Phase space parameter estimation includes delay time estimation and embedding dimension estimation. The common methods to estimate phase space parameters in traditional physics methods such as, the CAO method [15], false nearest neighbors (FNN) [16], and C-C [17]. The delay time is first obtained using the mutual information method in the CAO method. Since each phase point will have the nearest phase point, the distance between the phase points will increase with the increasing embedding dimension. Until the distance between the phase points reaches the maximum and does not change, the dimension is the embedding dimension. In the FNN method, as the embedding dimension increases, the nearest neighbor phase point will gradually disappear when a certain embedding dimension is reached, and the chaotic system begins to reconstruct. At this time, the embedding dimension can be determined. In the third C-C method, the principle is to rely on the correlation integral function to estimate the delay time $ \tau $ and the delay time window $ {\tau }_{w}=(m-1)\tau $, and then calculate the statistics. Finally, the delay time is determined by statistics. The embedding dimension and delay time calculated by conventional physical methods tend to be large, leading to both data wastage and suboptimal utilization of phase space dimensions. This ultimately undermines the accuracy of chaotic time series prediction. Li et al. proposed a method based on neural networks to configure phase space parameters rapidly [18]. This method seeks the most effective predictive parameters by mapping the relationship between input data and phase space reconstruction parameters. However, this approach has not yet considered the dimensional contribution of the parameters, resulting in significant randomness.
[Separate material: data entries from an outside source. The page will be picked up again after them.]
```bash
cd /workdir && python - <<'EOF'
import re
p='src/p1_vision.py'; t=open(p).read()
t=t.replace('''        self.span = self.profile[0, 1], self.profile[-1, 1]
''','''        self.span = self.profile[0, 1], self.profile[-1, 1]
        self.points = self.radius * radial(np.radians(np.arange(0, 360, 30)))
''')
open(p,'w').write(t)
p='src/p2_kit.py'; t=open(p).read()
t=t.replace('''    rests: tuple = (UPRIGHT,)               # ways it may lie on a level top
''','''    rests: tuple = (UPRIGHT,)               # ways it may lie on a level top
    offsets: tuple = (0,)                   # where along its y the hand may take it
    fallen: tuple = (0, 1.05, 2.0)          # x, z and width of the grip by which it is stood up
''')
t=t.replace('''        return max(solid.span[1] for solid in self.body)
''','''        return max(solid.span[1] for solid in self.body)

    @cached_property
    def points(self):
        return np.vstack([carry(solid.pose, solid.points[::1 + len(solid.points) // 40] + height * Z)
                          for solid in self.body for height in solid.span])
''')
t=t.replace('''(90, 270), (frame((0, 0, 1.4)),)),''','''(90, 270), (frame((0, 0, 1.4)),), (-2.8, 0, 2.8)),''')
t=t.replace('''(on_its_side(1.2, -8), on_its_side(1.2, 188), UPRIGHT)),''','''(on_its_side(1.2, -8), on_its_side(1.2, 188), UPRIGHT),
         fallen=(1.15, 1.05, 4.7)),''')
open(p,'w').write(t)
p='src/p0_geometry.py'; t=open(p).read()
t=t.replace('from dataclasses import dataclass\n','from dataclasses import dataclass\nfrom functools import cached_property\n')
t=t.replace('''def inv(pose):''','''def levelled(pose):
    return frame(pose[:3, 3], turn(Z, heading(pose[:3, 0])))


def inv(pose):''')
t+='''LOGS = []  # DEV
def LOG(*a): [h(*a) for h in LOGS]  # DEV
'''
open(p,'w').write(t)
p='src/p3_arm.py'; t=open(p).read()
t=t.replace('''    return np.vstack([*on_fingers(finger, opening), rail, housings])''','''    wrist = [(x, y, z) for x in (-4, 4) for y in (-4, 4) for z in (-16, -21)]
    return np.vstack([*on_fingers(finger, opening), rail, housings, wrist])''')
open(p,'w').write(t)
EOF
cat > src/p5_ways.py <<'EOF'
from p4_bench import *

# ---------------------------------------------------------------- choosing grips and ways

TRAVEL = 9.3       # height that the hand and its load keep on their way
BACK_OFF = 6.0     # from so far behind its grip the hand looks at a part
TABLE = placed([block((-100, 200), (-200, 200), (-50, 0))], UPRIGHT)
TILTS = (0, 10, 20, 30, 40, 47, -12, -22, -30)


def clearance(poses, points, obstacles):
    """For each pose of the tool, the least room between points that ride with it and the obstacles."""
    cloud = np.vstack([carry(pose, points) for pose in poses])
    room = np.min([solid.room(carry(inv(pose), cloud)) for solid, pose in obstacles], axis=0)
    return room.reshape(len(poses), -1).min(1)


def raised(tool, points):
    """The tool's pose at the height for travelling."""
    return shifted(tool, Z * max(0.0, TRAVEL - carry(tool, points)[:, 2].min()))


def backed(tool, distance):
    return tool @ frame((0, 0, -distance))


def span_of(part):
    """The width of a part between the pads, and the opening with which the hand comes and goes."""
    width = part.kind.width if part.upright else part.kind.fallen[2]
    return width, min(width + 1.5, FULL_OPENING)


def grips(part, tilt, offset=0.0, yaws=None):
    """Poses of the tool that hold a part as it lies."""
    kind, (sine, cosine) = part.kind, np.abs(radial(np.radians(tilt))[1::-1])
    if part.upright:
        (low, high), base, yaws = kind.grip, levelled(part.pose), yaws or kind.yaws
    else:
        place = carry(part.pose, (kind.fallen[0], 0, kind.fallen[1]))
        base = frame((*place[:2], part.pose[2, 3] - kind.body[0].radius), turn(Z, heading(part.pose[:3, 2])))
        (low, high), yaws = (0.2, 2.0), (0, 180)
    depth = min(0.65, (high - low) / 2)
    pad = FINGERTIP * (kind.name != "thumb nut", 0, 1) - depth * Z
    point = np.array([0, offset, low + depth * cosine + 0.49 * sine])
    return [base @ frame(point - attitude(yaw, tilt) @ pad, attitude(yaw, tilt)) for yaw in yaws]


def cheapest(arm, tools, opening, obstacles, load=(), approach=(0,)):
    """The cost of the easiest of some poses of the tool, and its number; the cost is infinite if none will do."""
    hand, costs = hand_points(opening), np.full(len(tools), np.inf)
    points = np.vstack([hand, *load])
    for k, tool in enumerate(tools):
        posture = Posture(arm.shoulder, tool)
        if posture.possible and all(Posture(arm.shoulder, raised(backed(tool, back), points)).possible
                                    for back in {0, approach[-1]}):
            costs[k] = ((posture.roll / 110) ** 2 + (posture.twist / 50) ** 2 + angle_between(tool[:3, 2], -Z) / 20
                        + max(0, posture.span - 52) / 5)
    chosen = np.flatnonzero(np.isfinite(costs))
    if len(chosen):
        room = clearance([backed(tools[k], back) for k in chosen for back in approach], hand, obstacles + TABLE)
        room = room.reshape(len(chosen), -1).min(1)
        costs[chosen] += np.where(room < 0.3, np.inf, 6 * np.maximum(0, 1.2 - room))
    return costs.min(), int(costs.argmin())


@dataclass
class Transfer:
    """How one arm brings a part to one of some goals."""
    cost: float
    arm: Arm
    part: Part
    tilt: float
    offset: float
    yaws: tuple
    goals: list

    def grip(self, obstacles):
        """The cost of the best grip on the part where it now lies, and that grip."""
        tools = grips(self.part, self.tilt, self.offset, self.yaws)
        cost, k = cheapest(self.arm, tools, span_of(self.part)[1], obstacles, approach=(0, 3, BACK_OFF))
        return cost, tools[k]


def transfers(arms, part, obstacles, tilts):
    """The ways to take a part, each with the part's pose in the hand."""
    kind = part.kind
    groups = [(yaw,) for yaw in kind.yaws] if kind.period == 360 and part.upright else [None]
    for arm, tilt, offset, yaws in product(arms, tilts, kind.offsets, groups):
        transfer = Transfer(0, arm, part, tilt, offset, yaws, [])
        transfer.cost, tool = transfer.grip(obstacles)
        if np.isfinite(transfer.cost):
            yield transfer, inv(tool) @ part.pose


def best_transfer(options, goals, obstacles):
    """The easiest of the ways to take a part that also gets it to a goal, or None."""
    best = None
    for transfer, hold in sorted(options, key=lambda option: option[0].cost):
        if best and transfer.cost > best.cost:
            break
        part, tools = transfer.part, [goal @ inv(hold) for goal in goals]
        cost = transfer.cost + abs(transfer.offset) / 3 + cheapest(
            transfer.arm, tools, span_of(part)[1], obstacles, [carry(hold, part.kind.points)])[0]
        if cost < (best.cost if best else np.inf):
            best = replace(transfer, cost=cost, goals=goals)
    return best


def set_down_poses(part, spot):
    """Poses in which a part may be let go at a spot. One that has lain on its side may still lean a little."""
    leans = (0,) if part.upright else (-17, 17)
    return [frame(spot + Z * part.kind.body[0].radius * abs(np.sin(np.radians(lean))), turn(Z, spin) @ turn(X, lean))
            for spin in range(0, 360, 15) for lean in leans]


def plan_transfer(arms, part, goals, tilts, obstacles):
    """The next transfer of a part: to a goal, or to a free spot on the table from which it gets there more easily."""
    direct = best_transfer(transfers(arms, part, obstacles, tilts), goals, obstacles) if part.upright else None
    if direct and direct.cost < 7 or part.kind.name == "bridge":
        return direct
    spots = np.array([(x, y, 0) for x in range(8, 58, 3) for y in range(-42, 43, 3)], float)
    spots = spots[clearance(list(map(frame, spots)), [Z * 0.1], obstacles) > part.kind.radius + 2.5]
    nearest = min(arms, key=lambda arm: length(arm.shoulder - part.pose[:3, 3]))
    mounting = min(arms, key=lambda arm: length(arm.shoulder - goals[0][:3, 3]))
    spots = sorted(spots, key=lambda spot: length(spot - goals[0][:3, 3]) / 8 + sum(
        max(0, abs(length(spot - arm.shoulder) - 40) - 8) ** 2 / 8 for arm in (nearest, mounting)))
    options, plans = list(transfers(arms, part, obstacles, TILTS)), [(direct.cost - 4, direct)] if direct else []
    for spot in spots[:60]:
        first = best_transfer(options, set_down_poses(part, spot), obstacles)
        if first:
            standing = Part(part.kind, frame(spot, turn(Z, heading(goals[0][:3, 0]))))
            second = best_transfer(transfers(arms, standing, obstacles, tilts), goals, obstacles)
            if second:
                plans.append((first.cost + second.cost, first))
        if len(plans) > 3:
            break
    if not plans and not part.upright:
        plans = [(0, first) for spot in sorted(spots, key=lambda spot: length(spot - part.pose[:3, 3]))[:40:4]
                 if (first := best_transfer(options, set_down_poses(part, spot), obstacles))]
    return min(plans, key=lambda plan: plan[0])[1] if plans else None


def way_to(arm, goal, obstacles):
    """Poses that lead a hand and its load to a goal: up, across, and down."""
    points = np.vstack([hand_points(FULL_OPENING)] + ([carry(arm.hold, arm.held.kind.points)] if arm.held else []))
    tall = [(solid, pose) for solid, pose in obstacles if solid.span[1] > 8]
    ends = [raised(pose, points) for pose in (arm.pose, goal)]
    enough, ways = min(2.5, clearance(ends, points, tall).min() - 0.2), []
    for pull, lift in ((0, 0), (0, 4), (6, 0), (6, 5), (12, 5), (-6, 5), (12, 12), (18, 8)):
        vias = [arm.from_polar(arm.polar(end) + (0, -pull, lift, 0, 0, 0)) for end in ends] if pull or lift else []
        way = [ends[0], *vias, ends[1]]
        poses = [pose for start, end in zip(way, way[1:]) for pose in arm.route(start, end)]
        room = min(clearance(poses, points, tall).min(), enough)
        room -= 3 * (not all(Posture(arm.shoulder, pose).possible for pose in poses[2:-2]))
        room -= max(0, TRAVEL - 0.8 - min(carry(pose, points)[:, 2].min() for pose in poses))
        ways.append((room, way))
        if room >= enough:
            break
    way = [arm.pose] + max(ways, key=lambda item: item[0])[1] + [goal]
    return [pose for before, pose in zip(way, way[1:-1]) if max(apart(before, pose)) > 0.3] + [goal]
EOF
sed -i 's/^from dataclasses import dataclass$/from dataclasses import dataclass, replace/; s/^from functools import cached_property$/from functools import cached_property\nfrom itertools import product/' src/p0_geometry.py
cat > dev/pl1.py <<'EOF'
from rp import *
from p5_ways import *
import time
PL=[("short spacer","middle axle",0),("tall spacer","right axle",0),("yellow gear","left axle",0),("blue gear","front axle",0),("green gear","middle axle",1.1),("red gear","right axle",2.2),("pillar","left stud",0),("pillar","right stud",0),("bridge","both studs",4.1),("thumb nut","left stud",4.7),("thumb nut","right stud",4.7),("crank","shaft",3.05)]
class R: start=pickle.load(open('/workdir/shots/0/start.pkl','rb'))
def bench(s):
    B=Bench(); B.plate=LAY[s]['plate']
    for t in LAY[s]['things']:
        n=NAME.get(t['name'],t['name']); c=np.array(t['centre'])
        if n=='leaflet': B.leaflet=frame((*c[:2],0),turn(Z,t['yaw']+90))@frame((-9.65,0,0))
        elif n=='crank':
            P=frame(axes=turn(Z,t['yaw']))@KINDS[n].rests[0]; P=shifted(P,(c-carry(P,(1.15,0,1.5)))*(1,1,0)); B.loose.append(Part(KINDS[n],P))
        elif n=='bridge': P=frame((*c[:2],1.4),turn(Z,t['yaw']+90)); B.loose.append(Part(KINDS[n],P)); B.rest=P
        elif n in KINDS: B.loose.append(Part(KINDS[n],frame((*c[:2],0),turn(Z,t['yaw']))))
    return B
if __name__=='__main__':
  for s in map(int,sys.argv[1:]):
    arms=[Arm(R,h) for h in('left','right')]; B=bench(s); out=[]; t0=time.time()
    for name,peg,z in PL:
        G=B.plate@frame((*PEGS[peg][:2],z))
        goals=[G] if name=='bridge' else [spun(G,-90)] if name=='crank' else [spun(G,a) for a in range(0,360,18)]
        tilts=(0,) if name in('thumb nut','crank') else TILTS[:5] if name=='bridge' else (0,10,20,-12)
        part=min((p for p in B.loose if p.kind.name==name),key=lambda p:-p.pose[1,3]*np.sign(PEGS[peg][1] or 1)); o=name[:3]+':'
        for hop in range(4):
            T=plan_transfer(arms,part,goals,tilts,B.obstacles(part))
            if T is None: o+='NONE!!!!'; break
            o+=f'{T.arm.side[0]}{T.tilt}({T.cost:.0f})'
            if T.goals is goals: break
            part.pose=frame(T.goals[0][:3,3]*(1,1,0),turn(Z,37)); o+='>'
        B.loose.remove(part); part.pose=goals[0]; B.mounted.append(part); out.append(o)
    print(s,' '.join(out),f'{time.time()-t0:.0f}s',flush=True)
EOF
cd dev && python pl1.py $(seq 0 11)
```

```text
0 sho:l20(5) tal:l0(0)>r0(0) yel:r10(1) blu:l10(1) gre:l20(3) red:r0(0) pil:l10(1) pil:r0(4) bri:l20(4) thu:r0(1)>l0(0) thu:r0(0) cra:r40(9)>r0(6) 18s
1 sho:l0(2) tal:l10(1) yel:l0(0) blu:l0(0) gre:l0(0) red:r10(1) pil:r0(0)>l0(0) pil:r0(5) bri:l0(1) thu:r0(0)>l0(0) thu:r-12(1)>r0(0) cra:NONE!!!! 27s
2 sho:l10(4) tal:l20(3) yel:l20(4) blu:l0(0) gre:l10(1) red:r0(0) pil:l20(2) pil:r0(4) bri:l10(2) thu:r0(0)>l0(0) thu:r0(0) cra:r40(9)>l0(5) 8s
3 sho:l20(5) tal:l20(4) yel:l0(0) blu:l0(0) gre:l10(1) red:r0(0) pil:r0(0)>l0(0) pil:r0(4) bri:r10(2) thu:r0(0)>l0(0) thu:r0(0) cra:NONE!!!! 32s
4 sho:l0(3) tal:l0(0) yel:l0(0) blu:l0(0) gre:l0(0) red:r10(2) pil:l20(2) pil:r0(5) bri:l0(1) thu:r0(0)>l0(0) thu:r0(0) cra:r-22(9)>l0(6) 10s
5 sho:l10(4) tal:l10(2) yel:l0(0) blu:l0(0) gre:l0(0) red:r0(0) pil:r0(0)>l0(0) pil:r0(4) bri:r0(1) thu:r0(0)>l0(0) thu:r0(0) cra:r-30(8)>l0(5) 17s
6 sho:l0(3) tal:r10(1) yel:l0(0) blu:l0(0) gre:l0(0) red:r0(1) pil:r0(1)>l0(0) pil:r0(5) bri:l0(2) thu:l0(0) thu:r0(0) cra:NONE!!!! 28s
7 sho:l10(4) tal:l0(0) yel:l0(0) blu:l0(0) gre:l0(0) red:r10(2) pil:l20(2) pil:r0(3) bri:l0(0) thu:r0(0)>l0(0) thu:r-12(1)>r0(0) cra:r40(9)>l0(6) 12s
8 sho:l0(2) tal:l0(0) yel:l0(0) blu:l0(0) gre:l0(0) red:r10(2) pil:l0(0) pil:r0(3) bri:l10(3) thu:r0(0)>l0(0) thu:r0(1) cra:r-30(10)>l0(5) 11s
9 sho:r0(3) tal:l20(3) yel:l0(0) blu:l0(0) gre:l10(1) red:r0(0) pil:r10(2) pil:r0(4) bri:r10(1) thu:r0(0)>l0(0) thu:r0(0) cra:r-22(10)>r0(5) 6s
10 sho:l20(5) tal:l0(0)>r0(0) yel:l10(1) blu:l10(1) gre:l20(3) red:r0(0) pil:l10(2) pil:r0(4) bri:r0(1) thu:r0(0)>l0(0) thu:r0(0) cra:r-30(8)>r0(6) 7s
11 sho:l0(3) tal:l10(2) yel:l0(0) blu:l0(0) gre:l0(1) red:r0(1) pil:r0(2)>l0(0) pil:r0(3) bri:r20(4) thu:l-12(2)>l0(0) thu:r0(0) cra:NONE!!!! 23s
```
Aiming at the above two problems, we propose a convolutional neural network-long short-term memory (CNN-LSTM) chaotic time series prediction model based on the incremental attention mechanism. Firstly, to optimize the contribution of each dimension in the reconstructed phase space for enhancing the predictive accuracy of label mapping, an incremental attention mechanism is employed to traverse and filter phase space parameters. This process can select the parameters that best conform to the dimensional weight criteria (DWC). Then, the reconstructed phase space is fed into a CNN-LSTM network for the extraction of spatio-temporal features and to provide prediction results. CNN is advantageous in extracting spatial features, while LSTM outperforms in the extraction of temporal features. The composite network, compared with a singular network, is more effective in extracting the temporal and spatial characteristics of chaotic sequences, demonstrating higher accuracy in chaotic time series prediction. Finally, the proposed model is applied to the Logistic system, Lorenz system, and the sunspot chaotic time series, respectively. The simulation results show that the proposed prediction model exhibits superior performance in terms of both root mean square error (RMSE) and mean absolute error (MAE), demonstrating enhanced predictive accuracy.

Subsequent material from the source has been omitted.